Then Glas, son of Dremen, gave out a challenge of fight from Cuban’s son, and the King of Greece answered it. And the two fought hand to hand, and the King of Greece made a great cast of his thick spear at Cuban’s son, that went through his body and broke his back in two. But he did not take that blow as a gift, but he paid for it with a strong cast of his own golden spear that went through the ringed armour of the King of Greece. And those two fell together, sole to sole, and lip to lip. “There is grief on me, Cuban’s son to have fallen,” said Finn, “for no one ever went from his house unsatisfied; and a man that I would not keep, or the High King of Ireland would not keep for a week, he would keep him in his house through the length of a year. And let Follamain, his son, be called to me now,” he said, “and I will give him his father’s name and place.”
They stopped there then till the next morning. “Who will go and fight to-day?” said Finn then. “I will do that,” said Goll Garb, son of the King of Alban and of the daughter of Goll, son of Morna.

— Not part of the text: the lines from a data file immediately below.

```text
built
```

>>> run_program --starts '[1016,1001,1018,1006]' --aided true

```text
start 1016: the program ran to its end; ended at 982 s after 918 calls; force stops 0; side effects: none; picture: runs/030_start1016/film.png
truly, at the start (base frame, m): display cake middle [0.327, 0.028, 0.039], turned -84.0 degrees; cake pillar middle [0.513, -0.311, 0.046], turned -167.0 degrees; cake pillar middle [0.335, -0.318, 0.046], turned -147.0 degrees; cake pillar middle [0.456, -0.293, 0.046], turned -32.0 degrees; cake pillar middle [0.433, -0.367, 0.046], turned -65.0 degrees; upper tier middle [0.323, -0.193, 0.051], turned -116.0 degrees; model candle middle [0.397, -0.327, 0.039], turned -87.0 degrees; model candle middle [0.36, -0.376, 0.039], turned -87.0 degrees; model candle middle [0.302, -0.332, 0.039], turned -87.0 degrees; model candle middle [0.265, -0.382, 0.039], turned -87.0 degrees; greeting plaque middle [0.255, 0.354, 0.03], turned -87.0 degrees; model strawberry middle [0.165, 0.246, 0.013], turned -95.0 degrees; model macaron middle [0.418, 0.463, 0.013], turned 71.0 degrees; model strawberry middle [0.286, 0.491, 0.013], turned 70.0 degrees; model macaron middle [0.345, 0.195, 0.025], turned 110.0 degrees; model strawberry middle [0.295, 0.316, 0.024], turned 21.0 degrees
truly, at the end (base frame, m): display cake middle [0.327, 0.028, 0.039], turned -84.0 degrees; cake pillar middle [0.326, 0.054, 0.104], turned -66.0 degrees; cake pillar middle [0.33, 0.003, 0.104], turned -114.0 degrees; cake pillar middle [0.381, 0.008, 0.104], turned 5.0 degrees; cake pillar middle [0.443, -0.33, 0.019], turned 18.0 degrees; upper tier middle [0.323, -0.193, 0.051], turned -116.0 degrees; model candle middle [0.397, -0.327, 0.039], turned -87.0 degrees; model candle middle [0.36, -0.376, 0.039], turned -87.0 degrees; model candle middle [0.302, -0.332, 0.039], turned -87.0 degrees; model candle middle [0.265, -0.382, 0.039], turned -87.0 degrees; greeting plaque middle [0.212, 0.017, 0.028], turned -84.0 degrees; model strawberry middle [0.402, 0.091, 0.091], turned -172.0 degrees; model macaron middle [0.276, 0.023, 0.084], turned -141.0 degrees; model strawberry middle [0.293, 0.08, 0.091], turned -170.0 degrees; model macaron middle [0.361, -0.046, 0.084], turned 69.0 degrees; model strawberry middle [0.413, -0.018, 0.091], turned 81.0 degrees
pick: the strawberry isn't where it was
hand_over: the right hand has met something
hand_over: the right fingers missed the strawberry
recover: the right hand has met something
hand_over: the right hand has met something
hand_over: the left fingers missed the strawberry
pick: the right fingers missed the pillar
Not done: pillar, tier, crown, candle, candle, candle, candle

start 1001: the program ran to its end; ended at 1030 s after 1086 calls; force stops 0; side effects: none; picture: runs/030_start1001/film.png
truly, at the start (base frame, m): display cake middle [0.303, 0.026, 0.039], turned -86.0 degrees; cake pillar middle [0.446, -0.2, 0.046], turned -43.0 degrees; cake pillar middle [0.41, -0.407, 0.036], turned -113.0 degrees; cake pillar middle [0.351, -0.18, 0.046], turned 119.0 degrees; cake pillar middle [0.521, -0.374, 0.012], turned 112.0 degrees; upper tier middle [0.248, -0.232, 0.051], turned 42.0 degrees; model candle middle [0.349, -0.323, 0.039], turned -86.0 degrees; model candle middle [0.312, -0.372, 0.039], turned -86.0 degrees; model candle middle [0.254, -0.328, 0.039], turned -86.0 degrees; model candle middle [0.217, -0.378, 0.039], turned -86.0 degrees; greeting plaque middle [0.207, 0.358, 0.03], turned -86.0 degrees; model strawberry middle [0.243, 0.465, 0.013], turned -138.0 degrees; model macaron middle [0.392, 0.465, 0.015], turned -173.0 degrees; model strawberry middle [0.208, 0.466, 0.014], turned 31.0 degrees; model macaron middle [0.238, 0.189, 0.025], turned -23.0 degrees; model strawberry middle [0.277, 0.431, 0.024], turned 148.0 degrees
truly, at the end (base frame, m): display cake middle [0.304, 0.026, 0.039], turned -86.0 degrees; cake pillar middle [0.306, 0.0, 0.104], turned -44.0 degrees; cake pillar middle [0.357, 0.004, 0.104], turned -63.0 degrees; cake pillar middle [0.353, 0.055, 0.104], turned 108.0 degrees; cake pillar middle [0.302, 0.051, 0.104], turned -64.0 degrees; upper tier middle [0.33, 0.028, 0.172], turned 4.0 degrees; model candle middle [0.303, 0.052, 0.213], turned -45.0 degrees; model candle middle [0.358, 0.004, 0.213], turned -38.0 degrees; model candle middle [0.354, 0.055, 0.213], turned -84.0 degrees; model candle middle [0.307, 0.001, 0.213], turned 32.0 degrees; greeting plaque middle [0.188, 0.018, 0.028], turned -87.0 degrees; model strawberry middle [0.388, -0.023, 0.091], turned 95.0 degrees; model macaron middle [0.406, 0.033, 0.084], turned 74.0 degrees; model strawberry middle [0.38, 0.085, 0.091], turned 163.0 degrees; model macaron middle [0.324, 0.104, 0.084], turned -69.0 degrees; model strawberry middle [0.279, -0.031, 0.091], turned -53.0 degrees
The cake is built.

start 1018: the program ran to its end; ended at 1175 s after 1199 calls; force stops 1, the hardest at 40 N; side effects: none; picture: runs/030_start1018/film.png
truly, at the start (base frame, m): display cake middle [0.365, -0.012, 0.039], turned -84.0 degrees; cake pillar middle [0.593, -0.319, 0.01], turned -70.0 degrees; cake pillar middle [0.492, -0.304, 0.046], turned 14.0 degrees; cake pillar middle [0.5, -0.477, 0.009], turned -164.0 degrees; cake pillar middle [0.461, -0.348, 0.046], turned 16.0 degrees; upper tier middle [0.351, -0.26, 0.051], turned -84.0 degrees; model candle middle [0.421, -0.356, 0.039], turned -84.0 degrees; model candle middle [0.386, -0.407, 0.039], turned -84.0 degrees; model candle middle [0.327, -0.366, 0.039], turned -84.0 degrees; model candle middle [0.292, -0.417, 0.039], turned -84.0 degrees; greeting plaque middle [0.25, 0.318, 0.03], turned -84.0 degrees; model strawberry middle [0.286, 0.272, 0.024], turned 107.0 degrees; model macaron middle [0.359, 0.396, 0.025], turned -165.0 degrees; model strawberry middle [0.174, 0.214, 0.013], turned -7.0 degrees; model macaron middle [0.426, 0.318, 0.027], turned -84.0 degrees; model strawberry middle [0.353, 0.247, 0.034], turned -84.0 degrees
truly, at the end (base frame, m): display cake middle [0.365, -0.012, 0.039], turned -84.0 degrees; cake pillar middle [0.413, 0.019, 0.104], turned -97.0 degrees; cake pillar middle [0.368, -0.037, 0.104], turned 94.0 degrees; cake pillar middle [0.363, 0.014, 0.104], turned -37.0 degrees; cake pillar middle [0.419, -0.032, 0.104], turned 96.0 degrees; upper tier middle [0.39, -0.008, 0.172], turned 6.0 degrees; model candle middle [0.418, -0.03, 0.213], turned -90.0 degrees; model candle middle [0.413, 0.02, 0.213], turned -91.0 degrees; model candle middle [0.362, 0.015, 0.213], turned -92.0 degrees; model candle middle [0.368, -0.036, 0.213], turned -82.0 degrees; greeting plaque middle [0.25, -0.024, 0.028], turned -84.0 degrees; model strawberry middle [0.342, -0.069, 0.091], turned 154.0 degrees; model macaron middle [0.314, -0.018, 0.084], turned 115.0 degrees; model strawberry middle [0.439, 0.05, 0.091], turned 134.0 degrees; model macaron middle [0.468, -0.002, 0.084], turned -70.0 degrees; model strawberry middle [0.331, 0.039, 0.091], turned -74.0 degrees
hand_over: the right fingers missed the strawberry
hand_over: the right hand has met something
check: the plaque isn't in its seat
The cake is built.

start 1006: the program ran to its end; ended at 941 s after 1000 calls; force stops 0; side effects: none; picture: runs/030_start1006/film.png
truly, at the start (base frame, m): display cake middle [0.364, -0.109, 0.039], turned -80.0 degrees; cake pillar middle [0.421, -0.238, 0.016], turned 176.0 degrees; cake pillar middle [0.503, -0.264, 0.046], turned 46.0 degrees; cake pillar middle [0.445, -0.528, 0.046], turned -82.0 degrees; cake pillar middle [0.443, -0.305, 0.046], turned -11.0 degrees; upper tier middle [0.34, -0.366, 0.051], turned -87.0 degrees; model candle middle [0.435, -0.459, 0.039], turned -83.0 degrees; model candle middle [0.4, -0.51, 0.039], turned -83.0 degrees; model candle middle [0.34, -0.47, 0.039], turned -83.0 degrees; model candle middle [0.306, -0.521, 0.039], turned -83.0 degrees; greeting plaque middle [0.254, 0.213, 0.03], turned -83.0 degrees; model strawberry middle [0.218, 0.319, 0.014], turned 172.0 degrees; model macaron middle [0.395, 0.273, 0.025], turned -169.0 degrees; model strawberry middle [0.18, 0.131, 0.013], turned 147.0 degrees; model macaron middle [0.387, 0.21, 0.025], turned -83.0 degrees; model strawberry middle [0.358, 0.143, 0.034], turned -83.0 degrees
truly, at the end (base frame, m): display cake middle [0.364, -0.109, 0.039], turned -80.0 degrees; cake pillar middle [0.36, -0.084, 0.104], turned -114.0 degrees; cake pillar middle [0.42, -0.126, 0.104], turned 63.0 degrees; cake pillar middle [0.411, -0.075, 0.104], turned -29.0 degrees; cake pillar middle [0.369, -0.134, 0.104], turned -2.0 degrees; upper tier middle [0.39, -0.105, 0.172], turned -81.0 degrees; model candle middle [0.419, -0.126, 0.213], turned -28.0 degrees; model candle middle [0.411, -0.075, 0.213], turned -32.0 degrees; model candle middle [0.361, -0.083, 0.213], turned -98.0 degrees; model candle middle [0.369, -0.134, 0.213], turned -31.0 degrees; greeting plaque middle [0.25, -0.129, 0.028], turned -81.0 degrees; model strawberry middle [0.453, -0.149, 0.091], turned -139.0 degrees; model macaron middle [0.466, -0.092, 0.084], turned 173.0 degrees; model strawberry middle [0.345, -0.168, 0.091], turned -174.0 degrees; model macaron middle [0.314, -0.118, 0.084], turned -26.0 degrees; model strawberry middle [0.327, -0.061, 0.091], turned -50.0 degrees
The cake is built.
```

So he put on his battle dress, and there came against him the three kings from the rising of the sun in the east, and their three battalions with them. And Goll Garb rushed among their men, and wounded and maimed and destroyed them, and blinded their eyes for ever, so that their wits went from them, and they called to him to stop his deadly sword for a while. So he did that; and it is what they agreed to take their three kings and to give them over to Goll Garb that he might stop doing destruction with his sword.
“Who will go out and fight to-day?” said Finn, on the morning of the morrow. “I will go,” said Oisin, “and the chief men of the sons of Baiscne with me; for we get the best share of all the pleasant things of Ireland, and we should be first to defend her.” “I will answer that challenge,” said the King of France, “for it is against Finn I am come to Ireland, on account of my wife that he brought away from me; and these men will fall by me now,” he said, “and Finn himself at the last; for when the branches of a tree are cut off, it is not hard to cut down the tree itself.”
So the King of France and Oisin met one another at the eastern end of the strand, and they struck their banners of soft silk into the green hill, and bared their swords and made a quick attack on one another. And at one time the king struck such a great blow that he knocked a groan out of Oisin. But for all that he was worsted in the end, and great fear came on him, like the fear of a hundred horses at the sound of thunder, and he ran from Oisin, and he rose like a swallow, that his feet never touched the earth at all; and he never stopped till he came to Gleann na-n Gealt, the Valley of Wild Men. And ever since that time, people that have lost their wits make for that valley; and every mad person in Ireland, if he had his way, would go there within twenty-four hours.